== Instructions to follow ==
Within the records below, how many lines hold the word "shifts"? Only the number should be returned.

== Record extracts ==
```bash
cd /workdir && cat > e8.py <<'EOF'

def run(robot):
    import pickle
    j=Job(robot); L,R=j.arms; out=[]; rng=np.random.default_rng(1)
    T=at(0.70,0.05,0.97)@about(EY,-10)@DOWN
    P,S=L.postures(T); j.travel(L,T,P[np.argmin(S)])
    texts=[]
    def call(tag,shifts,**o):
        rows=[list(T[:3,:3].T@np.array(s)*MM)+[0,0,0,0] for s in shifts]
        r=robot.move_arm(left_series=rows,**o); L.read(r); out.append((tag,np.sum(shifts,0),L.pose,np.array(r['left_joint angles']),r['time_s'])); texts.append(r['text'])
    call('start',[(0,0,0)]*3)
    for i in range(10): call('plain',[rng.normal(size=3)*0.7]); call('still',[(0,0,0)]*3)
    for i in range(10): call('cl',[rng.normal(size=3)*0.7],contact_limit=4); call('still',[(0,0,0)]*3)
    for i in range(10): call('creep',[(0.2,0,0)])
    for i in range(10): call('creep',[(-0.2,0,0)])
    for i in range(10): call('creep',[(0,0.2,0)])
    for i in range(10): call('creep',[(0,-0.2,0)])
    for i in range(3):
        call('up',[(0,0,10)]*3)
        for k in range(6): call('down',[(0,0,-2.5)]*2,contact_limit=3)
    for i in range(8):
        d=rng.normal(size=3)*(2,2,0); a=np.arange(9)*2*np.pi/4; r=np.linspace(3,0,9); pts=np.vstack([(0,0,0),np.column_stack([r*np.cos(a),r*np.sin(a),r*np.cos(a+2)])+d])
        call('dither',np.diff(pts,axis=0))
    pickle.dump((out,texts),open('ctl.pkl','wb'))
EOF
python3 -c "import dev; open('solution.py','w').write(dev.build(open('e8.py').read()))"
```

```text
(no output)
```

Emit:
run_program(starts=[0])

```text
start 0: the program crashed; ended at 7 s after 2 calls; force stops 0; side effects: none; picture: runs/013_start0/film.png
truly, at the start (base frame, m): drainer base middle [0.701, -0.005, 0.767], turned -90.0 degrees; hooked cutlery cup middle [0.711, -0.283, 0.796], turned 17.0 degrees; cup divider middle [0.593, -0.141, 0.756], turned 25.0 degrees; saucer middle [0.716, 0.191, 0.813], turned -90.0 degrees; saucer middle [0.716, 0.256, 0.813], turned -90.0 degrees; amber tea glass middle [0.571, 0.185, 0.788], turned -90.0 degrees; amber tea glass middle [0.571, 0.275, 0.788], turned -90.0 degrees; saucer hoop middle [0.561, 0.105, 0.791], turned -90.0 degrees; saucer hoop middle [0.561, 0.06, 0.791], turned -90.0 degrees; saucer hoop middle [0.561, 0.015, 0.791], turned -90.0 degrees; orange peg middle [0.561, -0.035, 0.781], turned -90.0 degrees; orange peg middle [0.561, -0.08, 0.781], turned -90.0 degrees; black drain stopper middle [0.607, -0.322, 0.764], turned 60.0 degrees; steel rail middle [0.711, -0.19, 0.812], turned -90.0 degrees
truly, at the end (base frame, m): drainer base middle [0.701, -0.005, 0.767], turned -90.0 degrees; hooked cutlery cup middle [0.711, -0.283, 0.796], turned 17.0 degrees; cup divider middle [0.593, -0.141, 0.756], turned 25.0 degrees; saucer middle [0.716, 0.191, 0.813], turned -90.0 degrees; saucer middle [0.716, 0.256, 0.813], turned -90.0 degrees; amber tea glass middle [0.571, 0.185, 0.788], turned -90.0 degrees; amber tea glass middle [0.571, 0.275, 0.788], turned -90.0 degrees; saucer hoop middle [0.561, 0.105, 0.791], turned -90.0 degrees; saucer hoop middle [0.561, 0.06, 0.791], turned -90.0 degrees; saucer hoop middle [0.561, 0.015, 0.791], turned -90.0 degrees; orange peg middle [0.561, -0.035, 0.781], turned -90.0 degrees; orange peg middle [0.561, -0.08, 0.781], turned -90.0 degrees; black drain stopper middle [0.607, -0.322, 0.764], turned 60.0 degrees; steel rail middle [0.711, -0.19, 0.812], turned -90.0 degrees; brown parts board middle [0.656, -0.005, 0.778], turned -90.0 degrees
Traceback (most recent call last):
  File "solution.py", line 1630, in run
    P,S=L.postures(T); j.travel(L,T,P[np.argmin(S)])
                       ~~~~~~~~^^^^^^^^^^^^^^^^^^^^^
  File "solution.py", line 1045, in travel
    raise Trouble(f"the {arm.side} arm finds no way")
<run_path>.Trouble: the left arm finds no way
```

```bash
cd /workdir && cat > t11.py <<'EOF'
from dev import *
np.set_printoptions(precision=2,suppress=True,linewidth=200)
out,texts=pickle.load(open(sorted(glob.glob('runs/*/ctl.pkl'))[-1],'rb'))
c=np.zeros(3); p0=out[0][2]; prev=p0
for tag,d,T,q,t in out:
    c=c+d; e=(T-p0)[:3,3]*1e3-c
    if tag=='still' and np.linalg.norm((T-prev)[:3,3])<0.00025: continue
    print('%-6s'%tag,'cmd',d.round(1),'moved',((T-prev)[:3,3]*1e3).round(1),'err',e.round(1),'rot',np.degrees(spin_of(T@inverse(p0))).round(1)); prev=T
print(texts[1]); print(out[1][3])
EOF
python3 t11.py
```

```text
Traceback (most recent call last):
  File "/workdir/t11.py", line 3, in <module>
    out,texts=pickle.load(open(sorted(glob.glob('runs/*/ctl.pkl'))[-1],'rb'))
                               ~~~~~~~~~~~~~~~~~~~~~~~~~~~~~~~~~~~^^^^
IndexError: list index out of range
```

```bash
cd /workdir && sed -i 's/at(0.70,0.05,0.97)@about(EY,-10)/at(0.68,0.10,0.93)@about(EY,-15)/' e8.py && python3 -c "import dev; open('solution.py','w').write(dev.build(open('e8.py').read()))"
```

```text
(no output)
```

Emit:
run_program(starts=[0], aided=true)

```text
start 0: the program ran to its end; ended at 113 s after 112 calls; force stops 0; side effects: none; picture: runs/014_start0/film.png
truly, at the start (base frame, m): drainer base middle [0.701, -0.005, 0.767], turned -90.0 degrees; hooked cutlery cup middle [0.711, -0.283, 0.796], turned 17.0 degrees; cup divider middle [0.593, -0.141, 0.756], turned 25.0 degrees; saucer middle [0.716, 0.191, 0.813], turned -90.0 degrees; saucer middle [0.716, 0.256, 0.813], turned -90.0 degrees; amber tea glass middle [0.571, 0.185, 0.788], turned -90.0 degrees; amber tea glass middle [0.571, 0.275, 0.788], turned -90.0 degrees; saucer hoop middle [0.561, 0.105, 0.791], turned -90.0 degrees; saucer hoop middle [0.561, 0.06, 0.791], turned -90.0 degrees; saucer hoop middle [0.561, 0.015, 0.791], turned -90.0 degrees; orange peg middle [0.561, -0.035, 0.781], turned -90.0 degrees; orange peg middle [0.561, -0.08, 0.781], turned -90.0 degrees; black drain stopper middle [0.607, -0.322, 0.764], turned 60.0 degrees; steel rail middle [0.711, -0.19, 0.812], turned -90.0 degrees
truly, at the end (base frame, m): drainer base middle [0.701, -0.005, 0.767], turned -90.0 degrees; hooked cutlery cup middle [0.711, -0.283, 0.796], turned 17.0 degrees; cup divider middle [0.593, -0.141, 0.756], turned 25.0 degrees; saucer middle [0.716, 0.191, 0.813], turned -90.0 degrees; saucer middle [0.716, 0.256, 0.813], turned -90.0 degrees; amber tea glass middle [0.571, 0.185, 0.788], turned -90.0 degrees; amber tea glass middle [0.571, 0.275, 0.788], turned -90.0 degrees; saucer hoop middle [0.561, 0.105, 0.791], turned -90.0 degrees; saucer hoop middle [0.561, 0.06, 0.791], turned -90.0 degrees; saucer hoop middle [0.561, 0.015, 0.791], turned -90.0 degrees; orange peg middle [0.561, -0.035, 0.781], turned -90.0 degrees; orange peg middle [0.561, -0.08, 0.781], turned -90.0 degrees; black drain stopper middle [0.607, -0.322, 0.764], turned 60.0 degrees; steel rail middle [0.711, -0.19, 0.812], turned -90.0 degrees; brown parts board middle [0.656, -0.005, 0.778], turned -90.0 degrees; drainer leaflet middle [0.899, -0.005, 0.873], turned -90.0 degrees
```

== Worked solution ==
3